Die Angeklagten Hamdi H. und Marvin K. haben lebenslänglich bekommen.
Das ist ein gewaltiges Zeichen. In der Schweiz hatten wir meines Wissens noch keine Verurteilung wegen Mordes, aber die ersten Verurteilungen zu mehrjährigen Haftstrafen haben gezeigt, dass die Gesellschaft einen Pflock eingeschlagen hat.
Hat es dadurch weniger Autorennen oder Raser in der Schweiz gegeben?
Es wird jetzt evaluiert, ob die strenge Rasergesetzgebung einen Effekt hat. Aber ich glaube, dass die jungen Leute, die auf der Kippe stehen, die einen gewissen Reiz verspüren sich so auszuleben, aber ansonsten einen gesunden Realitätsbezug haben, dass die durch das gesellschaftliche Zeichen davon abgehalten werden. Die Menschen, die in diesem Selbstüberschätzungswahn drin sind, die also glauben etwas kontrollieren zu können, das objektiv nicht kontrollierbar ist, die denken das auch nach einem tödlichen Unfall. So war es ja auch bei diesem Täter.
Was halten Sie von einem Führerscheinentzug?
Das bringt mindestens, dass die Person legal nicht mehr fährt. Lebenslanges Absprechen der Fahreignung kann ich als Verkehrspsychologin sehr gut nachvollziehen, solche Leute gehören einfach nicht auf die Straße. Wir wissen aber, dass sehr viele dann schwarz weiterfahren.

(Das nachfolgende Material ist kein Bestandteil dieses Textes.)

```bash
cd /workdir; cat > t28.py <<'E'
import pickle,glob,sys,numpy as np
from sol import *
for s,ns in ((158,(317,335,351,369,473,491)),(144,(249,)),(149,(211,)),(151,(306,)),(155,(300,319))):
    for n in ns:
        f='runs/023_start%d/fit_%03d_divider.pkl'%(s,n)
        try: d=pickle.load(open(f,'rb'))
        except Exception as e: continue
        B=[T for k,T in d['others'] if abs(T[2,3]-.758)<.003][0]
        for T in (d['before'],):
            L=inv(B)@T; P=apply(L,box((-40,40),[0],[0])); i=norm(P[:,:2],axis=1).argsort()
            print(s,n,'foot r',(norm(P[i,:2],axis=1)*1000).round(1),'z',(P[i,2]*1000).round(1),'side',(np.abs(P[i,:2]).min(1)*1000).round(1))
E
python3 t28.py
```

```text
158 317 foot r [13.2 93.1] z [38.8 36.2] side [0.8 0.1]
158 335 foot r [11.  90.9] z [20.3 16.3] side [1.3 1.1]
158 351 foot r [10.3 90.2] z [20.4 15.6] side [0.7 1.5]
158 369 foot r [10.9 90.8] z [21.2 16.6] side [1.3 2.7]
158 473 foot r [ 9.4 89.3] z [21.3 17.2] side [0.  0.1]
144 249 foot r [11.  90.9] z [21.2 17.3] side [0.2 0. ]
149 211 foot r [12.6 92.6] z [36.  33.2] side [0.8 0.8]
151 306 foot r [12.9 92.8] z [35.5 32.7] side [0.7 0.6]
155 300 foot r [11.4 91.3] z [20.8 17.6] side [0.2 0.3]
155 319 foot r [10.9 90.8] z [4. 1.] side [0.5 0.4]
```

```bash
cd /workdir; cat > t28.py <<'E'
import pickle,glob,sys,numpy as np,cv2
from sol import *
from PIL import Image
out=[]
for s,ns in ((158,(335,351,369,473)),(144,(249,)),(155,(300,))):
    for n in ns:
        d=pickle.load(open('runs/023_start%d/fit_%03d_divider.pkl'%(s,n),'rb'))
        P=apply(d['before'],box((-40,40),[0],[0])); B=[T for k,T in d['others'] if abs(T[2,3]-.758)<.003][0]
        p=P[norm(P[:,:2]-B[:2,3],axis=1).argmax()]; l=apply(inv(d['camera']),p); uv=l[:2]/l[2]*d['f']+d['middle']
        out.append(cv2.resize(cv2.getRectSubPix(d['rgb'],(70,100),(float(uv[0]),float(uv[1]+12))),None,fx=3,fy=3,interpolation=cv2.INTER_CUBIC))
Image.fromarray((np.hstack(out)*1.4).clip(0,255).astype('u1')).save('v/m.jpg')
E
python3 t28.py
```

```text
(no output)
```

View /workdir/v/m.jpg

An der Stelle muss man hart durchgreifen, Autos wegnehmen oder eben wirklich einsperren.
Welche präventive Maßnahmen gibt es?
Die Therapie ist eine Möglichkeit, die in nicht so gravierenden Fällen auch sehr erfolgreich ist. Sie lernen dann, dass sie sich den Selbstwertinput von woanders holen. Aber man muss bei der Integration, bei beruflichen Perspektiven, sozialen Beziehungen, Empathiefähigkeit ansetzen. In der Schweiz setzen wir Verkehrstherapien sehr erfolgreich ein, die Leute werden nicht rückfällig und wundern sich später selbst über ihre Taten.
Sehen Sie einen Zusammenhang zwischen Rasern und Amokläufern?
Nein. Das Ziel ist ein anderes. Der Raser will das gute Gefühl haben, schneller gewesen zu sein und eine kritische Situation überstanden zu haben, das mickrige Ego aufpolieren. Und im Gegensatz zum Amokläufer will er weder sich selbst, noch andere töten.